Moto3 musim 2026 akan dijajal Vega yang berhasil menjadi runner-up Red Bull MotoGP Rookies Cup 2025. Beberapa talenta muda kita potensial membalap di Moto3, adalah Doni Tata, Mario Suryo Aji. Yang sekarang masih membalap di Moto3 adalah Fadillah Arbi Aditama.
Pembalap asal Bulukumba Sulawesi Selatan, Andi Farid Izdihar atau lebih dikenal dengan nama Andi Gilang, juga pernah membalap di Moto3 sebelum pindah ke ASB1000 Asia Road Racing Championship.
| Baca juga: Anak Bawang Penjebol Gawang |
Veda Pratama sudah pegang tiket membalap di Moto3, meski usianya tahun depan baru 17 tahun. Syarat usia di Moto3 itu 18 tahun, namun ia mendapat hak istimewa karena prestasinya di Red Bull MotoGP Rookies Cup. Jika berhasil, Vega binaan Astra Honda Racing Team, bisa naik ke level Honda Team Asia.
Tanpa Suzuki dan Kawasaki
Balapan Moto GP musim 2025 diikuti 11 tim dengan 12 corak motor berbeda yang tampil di lintasan. Dua merk Jepang yang pernah mashur, Suzuki dan Kawasaki tetap belum tampil. Suzuki mundur karena alasan finansial dan mengalihkan fokus ke pengembangan kendaraan listrik.
Johan Mirr tahun 2020 pernah melambungkan Suzuki jadi juara dunia, berbekal mesin konvensional empat silinder segaris. Bukan mesin berkonfigurasi V.
Sedangkan Kawasaki beralasan memilih ajang World Superbike (WorldSBK) karena perbedaan regulasi dan biaya yang lebih menguntungkan. World Superbike melombakan motor bermesin 1.000 cc yang relatif masih standar dan layak digunakan di jalan raya. Bergabung di musim perdana MotoGP modern pada 2002, Kawasaki resmi keluar tahun 2009.
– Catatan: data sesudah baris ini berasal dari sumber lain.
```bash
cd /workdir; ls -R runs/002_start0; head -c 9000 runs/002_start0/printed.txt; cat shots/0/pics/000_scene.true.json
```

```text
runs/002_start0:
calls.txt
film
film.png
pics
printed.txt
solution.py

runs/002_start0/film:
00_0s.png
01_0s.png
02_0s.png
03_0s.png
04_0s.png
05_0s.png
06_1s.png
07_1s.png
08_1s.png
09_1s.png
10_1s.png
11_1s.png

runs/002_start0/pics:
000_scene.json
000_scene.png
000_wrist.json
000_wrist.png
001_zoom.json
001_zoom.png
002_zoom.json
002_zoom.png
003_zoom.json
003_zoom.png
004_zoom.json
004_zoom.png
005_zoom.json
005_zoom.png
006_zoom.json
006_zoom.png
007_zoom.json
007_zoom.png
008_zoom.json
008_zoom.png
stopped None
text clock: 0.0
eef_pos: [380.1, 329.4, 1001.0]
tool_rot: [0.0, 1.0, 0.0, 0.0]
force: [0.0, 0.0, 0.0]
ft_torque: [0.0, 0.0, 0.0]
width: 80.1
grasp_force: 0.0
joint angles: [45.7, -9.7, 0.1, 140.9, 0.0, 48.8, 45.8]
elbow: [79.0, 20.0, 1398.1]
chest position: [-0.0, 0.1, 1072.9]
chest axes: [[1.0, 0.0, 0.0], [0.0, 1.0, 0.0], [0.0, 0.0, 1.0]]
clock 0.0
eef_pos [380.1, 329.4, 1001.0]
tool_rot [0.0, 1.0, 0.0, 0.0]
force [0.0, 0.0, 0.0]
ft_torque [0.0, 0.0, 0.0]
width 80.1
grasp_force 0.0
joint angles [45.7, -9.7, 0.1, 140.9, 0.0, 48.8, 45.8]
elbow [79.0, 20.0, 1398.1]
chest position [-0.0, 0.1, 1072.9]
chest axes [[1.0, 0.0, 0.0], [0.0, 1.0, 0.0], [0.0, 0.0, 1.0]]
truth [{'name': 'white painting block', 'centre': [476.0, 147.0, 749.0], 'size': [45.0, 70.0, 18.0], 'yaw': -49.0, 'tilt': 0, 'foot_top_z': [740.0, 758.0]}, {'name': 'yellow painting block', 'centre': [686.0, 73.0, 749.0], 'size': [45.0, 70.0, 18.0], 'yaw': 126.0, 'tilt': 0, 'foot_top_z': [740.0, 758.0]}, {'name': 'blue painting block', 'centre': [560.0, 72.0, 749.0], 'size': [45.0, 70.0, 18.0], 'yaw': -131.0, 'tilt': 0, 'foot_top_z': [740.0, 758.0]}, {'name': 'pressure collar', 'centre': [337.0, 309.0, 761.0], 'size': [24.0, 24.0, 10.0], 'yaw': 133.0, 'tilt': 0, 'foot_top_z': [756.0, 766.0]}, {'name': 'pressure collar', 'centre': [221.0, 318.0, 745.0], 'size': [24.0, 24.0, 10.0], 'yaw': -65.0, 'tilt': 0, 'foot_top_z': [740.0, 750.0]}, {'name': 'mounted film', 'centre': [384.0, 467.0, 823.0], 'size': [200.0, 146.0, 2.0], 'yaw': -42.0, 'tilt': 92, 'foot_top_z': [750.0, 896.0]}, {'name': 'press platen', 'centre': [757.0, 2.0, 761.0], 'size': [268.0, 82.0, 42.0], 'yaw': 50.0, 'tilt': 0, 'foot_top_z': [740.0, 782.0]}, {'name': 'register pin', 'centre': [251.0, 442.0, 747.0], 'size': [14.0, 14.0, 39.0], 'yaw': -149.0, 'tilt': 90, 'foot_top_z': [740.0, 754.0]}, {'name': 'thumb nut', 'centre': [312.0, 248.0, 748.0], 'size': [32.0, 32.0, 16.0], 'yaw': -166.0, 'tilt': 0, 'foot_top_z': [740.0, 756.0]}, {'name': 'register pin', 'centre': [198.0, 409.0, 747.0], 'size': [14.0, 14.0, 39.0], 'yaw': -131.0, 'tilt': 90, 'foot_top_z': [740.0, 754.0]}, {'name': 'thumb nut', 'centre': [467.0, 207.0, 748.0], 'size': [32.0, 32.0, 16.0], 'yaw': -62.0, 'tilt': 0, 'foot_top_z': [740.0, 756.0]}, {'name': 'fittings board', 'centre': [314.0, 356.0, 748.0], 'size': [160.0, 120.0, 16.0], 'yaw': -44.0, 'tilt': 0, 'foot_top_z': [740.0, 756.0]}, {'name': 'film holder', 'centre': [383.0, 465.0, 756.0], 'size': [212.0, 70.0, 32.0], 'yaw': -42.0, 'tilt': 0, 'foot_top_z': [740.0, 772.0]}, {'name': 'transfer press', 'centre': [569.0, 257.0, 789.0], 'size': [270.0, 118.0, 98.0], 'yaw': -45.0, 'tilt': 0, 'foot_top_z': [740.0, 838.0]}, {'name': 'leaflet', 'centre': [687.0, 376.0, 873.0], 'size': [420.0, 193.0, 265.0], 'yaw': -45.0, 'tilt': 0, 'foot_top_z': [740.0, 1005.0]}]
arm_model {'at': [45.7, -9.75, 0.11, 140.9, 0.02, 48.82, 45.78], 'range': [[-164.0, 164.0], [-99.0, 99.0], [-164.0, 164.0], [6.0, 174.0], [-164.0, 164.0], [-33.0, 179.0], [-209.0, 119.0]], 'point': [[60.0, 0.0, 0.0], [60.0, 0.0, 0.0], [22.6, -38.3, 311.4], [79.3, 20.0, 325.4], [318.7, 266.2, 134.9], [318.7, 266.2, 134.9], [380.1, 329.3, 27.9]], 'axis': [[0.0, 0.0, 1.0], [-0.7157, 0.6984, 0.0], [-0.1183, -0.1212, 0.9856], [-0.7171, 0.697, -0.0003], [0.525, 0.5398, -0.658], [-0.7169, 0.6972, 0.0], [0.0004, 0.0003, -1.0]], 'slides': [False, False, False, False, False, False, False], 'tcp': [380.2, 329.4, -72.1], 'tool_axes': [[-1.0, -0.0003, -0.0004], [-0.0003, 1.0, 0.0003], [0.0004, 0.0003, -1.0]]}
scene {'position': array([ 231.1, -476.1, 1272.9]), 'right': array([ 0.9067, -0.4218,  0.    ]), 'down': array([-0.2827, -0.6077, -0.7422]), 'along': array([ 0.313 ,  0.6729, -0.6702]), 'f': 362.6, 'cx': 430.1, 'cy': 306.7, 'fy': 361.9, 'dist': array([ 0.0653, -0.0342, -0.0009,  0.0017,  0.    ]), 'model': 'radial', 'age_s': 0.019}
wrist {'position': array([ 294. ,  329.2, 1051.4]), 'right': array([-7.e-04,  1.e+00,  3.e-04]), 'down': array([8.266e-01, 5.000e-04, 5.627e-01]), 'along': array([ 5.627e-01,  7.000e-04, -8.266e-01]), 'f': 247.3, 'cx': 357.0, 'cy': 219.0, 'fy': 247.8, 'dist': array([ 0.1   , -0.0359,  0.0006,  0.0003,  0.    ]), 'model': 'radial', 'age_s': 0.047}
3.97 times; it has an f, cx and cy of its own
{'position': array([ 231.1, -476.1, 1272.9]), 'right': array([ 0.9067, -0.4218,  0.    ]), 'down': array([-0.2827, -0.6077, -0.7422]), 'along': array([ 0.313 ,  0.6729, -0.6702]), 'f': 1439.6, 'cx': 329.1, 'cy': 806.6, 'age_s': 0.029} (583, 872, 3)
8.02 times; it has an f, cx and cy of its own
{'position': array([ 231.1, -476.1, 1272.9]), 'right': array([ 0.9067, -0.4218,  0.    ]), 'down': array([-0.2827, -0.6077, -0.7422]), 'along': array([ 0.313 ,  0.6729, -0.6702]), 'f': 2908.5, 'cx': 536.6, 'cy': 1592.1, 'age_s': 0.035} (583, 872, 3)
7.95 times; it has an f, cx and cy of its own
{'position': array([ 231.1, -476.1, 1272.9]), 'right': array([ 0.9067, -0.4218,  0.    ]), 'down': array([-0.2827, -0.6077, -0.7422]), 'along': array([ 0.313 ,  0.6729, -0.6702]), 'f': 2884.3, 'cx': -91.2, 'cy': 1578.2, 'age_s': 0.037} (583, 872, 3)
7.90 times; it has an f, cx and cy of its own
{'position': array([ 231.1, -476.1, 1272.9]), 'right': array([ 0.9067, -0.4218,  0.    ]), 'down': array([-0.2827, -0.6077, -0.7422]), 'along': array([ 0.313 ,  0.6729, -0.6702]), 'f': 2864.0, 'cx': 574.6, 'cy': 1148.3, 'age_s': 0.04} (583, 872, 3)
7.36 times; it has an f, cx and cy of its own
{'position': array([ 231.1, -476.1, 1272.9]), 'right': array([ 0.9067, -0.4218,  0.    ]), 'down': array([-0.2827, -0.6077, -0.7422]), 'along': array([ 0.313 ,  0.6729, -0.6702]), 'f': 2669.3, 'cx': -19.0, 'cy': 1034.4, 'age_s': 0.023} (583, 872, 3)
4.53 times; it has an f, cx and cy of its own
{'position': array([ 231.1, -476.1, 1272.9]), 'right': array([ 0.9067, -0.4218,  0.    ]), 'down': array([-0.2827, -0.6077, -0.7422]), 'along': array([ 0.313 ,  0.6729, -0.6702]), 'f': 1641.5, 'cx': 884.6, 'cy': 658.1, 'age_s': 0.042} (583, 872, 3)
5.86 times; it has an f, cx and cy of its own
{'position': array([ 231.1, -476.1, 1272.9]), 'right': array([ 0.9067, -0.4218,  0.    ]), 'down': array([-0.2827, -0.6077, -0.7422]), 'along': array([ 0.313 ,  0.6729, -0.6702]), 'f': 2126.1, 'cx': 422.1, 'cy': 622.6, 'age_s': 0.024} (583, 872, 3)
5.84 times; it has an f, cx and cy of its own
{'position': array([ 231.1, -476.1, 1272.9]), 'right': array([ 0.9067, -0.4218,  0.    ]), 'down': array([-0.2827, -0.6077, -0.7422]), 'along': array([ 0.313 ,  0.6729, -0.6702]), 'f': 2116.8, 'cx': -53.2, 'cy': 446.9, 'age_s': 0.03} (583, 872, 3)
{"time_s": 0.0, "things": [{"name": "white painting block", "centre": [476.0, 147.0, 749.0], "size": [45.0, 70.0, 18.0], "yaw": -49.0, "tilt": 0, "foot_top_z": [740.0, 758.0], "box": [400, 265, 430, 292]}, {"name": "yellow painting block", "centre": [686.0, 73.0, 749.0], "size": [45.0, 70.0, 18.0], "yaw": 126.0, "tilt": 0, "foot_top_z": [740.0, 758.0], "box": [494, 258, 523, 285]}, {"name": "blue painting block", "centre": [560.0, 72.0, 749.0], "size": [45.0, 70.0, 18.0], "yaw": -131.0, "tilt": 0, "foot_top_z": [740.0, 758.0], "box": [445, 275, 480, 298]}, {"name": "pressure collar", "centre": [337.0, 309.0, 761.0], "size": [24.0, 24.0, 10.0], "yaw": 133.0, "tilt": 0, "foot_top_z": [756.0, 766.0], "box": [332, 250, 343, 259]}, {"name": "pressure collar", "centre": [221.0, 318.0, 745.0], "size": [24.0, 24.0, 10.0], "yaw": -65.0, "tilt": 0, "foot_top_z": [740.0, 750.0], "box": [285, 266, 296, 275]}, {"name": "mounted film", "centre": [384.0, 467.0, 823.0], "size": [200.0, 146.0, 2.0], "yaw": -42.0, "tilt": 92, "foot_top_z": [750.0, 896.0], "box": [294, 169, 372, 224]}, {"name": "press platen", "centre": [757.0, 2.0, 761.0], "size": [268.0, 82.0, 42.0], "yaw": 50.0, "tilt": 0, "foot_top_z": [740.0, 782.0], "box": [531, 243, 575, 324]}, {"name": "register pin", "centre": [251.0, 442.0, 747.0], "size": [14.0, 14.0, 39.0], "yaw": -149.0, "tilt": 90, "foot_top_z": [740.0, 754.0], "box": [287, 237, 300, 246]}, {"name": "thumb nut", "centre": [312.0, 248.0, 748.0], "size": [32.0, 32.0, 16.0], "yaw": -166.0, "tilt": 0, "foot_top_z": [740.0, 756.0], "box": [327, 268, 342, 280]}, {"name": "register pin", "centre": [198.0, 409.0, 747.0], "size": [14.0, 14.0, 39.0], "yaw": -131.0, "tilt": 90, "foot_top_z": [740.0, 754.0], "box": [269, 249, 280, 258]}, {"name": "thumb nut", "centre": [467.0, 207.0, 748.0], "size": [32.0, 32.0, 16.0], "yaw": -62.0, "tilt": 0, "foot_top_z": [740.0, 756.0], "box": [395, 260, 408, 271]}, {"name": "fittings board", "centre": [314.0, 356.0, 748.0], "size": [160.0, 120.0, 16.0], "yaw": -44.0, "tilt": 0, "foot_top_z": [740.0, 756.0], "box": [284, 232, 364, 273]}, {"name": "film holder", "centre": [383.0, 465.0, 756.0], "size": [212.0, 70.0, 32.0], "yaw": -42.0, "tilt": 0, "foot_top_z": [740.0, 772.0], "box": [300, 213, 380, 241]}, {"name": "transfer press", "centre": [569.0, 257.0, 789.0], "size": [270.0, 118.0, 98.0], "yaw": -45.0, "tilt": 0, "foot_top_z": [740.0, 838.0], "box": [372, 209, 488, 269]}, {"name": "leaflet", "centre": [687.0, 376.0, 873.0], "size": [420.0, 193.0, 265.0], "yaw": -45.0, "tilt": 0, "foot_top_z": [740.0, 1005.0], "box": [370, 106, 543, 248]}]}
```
Biaya tinggi operasional tim MotoGP per musim setara dengan 170-250 an miliar rupiah. Ini mencakup pengembangan motor, gaji pebalap, dan logistik lomba. Selama berkompetisi di MotoGP, prestasi terbaik Kawasaki adalah podium kedua 2005, pencapaian itu tak seimbang dengan investasinya.
Sedangkan di balap World Superbike (WSBK) Kawasaki dominan dan meraih banyak gelar juara. Produk Kawasaki lebih banyak berbasis produksi massal.
| Baca juga: Publik Ragu Brasil Berhasil |
Prestasi Honda pun sempat merosot sejak ditinggal Marc Marquez yang hengkang ke Ducati. Kini tim pabrikan Honda mengandalkan pebalap muda asuhan Valentino Rossi, Luca Marini, dan pebalap eks Suzuki Joan Mir. Keduanya akan memacu motor Honda RC213V keluaran terbaru 2025, di bawah manajer tim: Alberto Puig
Membosankan
Merk motor yang akan berlomba masih tetap lima yaitu, Ducati, Yamaha, Honda, KTM, Aprilia. Itupun ada beberapa tim satelit yang banyak memilih motor Ducati, menyebabkan kompetisi teknologi motor balap kurang bervariasi.
Pilihan ban juga hanya ke Michelin atau Pirelli. Knalpot pun seragam Akrapovic, meski ada SC-Project, Yoshimura, dan Scorpion. Keseragaman teknologi penunjang ini, ditopang skill membalap yang rata-rata piawai, MotoGP kalah atraktif dibandingkan WorldSBK.
Kebosanan diungkapkan Kevin Schwantz salah seorang legenda MotoGP juara dunia 1993. Dia lebih tertarik pada WorldSBK yang kompetisi teknologinya lebih beragam, dan aksi pebalapnya yang atraktif.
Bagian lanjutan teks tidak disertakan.